The main fear ideology since the end of world war two (and even prior to that) has been the international communist conspiracy, but it began to weaken in the 1980’s, so replacements had to be found. One was terrorism, another was crime. I will give my own short analysis on the role of the mass media in increasing the perception of crime and the racialization of welfare as two examples of propaganda for social control that are relevant today.

Let’s take the second example, the racialization of welfare. America is a good template for studying the way propaganda has been used on against black welfare mothers, since in New Zealand we also have racial minorities, it has been easy to replicate the way the media in America has made Americans hate the welfare system. Why Americans Hate Welfare, is a book written in 1999 by the political scientist Martin Gilens, which has some interesting insights which we can learn from.

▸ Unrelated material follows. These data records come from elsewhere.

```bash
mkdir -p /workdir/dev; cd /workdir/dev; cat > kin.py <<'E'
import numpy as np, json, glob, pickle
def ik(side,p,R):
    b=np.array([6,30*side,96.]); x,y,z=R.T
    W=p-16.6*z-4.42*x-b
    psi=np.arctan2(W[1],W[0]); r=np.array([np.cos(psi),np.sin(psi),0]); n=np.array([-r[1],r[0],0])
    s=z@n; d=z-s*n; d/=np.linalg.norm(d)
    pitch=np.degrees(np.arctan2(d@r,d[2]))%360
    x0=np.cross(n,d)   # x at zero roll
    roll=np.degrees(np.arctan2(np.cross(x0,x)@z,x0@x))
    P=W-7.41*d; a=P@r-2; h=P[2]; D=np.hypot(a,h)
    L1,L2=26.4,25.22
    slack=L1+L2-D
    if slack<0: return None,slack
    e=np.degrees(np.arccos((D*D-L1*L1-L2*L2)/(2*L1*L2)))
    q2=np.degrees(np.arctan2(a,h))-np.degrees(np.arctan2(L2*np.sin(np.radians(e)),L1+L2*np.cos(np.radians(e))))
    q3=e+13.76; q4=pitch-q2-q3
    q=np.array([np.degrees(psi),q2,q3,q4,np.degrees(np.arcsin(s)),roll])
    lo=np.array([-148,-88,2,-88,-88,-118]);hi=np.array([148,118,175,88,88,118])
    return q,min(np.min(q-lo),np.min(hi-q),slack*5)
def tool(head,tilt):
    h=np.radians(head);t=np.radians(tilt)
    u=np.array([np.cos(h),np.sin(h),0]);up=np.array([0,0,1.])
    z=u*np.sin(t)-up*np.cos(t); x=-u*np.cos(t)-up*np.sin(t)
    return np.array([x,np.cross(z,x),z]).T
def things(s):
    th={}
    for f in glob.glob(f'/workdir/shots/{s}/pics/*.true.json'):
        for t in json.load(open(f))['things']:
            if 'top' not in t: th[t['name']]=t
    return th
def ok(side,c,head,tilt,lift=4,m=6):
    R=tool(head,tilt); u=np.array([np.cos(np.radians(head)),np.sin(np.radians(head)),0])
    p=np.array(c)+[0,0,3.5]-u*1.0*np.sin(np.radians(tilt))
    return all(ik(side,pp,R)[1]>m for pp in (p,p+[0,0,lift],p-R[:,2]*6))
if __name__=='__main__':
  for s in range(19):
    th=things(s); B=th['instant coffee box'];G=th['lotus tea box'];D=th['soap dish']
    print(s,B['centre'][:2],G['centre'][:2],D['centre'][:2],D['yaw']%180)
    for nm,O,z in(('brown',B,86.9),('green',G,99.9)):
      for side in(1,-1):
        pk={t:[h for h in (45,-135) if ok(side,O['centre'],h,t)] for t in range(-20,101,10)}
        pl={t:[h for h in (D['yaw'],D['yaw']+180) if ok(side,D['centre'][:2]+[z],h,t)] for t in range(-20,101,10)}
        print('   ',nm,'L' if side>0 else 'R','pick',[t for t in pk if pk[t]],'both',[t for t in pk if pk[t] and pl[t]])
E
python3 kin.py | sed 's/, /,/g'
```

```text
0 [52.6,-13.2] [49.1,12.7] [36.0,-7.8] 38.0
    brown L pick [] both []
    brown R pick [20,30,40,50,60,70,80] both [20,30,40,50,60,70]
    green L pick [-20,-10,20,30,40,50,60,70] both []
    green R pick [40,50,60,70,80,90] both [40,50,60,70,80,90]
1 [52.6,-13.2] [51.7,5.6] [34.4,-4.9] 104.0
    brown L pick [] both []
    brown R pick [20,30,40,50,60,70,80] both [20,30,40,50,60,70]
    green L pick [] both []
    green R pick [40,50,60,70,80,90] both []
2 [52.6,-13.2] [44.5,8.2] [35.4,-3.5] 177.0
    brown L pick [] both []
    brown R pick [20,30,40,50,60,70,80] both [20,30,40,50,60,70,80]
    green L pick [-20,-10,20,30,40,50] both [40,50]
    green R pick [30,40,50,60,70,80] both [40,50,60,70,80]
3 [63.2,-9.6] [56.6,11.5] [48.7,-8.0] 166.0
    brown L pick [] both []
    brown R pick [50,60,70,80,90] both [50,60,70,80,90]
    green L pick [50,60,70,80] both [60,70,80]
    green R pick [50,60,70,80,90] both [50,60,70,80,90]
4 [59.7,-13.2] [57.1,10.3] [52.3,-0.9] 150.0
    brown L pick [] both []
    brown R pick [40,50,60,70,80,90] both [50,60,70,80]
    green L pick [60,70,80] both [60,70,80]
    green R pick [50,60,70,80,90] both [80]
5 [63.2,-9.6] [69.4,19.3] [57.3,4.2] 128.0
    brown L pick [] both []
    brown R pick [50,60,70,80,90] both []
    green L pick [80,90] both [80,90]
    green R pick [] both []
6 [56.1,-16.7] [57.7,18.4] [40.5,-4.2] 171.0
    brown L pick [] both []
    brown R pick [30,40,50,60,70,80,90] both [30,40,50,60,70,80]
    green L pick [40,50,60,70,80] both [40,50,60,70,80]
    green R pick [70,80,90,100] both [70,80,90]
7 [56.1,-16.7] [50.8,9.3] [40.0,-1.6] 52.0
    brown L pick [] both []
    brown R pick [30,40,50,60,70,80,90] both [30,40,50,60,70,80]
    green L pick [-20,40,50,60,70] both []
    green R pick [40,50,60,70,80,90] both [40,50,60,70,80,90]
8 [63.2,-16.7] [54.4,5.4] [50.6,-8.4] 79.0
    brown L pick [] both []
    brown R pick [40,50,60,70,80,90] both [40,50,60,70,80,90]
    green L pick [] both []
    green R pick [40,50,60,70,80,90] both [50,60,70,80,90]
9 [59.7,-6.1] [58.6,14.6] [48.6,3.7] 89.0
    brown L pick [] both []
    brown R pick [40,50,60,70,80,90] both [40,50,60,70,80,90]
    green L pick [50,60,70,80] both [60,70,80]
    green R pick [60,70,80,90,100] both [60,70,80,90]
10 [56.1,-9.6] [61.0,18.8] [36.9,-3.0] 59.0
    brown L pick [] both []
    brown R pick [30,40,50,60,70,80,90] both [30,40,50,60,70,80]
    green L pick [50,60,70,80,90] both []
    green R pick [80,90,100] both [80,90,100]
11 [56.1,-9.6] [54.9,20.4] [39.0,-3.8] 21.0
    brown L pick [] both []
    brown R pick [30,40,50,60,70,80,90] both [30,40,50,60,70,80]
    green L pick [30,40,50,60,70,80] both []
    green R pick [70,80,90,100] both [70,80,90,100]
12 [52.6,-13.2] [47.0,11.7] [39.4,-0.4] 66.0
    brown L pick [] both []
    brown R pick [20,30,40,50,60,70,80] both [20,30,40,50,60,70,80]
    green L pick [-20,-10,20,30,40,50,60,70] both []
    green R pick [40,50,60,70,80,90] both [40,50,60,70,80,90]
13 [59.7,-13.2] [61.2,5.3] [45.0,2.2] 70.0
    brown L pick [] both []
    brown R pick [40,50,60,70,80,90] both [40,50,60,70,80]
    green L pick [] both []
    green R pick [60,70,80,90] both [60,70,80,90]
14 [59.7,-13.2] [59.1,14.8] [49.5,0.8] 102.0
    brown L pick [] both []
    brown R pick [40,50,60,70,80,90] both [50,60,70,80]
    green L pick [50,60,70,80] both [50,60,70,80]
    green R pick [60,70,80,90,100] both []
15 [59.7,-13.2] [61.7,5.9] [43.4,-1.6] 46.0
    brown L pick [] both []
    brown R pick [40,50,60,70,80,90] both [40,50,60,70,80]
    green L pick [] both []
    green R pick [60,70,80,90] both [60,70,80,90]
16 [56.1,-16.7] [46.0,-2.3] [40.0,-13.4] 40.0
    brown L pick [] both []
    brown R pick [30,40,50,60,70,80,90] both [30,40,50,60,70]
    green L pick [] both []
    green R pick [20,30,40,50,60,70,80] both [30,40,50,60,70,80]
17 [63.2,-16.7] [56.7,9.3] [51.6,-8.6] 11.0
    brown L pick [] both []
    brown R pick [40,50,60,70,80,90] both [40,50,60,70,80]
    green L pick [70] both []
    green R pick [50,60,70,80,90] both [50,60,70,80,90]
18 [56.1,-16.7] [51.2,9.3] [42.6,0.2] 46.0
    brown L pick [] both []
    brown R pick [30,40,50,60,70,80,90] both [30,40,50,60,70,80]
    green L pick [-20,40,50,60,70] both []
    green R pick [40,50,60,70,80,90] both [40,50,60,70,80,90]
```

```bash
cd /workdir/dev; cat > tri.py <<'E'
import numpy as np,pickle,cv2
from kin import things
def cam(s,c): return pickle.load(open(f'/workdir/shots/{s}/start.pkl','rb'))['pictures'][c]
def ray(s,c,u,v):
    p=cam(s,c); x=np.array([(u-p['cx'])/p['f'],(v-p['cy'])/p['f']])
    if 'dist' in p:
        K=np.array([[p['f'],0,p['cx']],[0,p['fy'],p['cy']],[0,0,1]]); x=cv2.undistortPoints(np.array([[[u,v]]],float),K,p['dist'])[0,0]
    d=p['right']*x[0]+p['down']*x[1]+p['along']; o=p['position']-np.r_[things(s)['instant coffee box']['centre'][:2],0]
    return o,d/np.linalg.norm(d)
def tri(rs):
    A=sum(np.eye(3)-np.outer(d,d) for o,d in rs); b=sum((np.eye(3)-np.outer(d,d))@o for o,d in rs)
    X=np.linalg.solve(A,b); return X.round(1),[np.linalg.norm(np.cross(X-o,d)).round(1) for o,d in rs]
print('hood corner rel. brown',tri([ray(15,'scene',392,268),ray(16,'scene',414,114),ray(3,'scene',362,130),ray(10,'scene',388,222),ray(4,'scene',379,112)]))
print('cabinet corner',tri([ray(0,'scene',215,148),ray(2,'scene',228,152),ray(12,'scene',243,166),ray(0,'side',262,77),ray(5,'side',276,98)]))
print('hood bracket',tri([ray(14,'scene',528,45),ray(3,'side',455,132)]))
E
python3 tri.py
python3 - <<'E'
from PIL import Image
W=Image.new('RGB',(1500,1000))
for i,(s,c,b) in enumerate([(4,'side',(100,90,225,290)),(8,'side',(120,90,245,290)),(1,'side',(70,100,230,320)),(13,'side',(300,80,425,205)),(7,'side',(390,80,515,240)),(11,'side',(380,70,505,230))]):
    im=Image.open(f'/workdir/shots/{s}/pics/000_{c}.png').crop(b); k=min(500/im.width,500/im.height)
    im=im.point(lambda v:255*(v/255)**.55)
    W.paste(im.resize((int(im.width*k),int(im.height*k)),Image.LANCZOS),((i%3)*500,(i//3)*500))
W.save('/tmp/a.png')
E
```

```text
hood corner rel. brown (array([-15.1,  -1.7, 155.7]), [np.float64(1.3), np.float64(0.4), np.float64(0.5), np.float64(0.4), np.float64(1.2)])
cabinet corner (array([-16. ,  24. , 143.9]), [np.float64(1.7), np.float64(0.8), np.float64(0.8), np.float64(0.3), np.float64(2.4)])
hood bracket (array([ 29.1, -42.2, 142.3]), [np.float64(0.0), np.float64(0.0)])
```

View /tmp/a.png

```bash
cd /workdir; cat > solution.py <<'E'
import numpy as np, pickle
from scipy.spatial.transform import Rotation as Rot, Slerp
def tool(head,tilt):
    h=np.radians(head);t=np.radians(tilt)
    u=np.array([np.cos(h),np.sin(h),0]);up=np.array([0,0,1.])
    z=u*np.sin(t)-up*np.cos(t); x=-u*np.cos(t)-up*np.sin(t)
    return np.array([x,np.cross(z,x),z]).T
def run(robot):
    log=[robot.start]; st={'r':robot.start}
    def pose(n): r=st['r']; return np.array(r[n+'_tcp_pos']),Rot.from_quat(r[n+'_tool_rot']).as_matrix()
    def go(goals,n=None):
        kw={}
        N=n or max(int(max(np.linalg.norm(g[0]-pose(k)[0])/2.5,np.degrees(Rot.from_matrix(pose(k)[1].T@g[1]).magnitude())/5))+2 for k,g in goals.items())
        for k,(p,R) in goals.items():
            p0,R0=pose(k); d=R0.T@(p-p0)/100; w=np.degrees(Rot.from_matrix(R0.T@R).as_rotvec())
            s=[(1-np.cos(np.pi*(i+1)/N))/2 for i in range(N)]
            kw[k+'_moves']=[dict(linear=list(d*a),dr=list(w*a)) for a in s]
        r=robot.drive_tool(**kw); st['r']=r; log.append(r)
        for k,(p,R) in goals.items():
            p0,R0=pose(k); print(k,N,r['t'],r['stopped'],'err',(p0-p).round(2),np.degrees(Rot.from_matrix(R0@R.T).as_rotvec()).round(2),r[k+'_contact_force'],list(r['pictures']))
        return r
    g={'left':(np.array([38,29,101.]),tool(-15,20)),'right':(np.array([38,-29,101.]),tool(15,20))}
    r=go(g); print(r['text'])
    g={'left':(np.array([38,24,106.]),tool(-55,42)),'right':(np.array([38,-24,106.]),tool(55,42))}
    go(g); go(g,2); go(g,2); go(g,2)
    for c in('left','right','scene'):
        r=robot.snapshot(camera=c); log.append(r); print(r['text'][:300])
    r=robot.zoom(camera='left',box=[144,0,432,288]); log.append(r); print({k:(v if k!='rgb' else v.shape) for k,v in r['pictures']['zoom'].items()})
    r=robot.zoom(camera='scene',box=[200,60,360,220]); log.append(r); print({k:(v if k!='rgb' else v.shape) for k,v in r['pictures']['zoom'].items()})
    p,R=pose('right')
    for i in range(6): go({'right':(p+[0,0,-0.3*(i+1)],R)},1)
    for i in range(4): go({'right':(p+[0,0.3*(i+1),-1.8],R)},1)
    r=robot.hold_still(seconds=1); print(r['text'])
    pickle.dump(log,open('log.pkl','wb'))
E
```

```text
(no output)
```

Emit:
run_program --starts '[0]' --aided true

In the American mass media, up until the mid-1960’s black people were hardly shown in stories about poverty. But that changed, with the media splitting focus of news stories where black people were negatively associated with poverty and white people were positively associated with poverty. Topics on welfare became disproportionately associated with poor blacks in the media (compared to how many were actually on welfare), while topics like hunger, medical care and education were associated more with poor whites.[2] Another study showed that when people think most welfare recipients are black, they attribute those who are on welfare to laziness. But when they think most welfare recipients are white, it’s because of circumstances beyond their control. This led to a division of ‘deserving’ and ‘undeserving poor’ in public opinion.

Now when you look at public opinion polls on what kinds of policies the general population wants, you get some interesting results. When asked whether the government should increase or cut spending on various social programs, it is almost always over 50% support for increasing government spending on things like education, healthcare, unemployed, and the poor. But when you ask about welfare, its 63% cut spending, 14% increase spending.  Also, when Americans are asked whether the government has a responsibility to take care of the poor, 71% agree.[3] Spending on the poor and spending on welfare is pretty similar, but the response is vastly different because when you ask what people think of spending on ‘welfare’, they have the image of the welfare mother breeding like a rabbit to collect government checks that the mass media and politicians have played over and over.

In New Zealand there isn’t as much polling and statistics to get any strong conclusions about how much of an effect it’s had on people’s attitudes, but you can pretty easily see it from everyday experiences. The same stories that have been played by the American media and politicians have been played here. Like, Paula Bennet’s drug testing requirement to get your welfare benefit, which had the subtext that stoners are using the benefit to waste it on drugs. That was something that was tried in Florida and I think several other states a few years earlier.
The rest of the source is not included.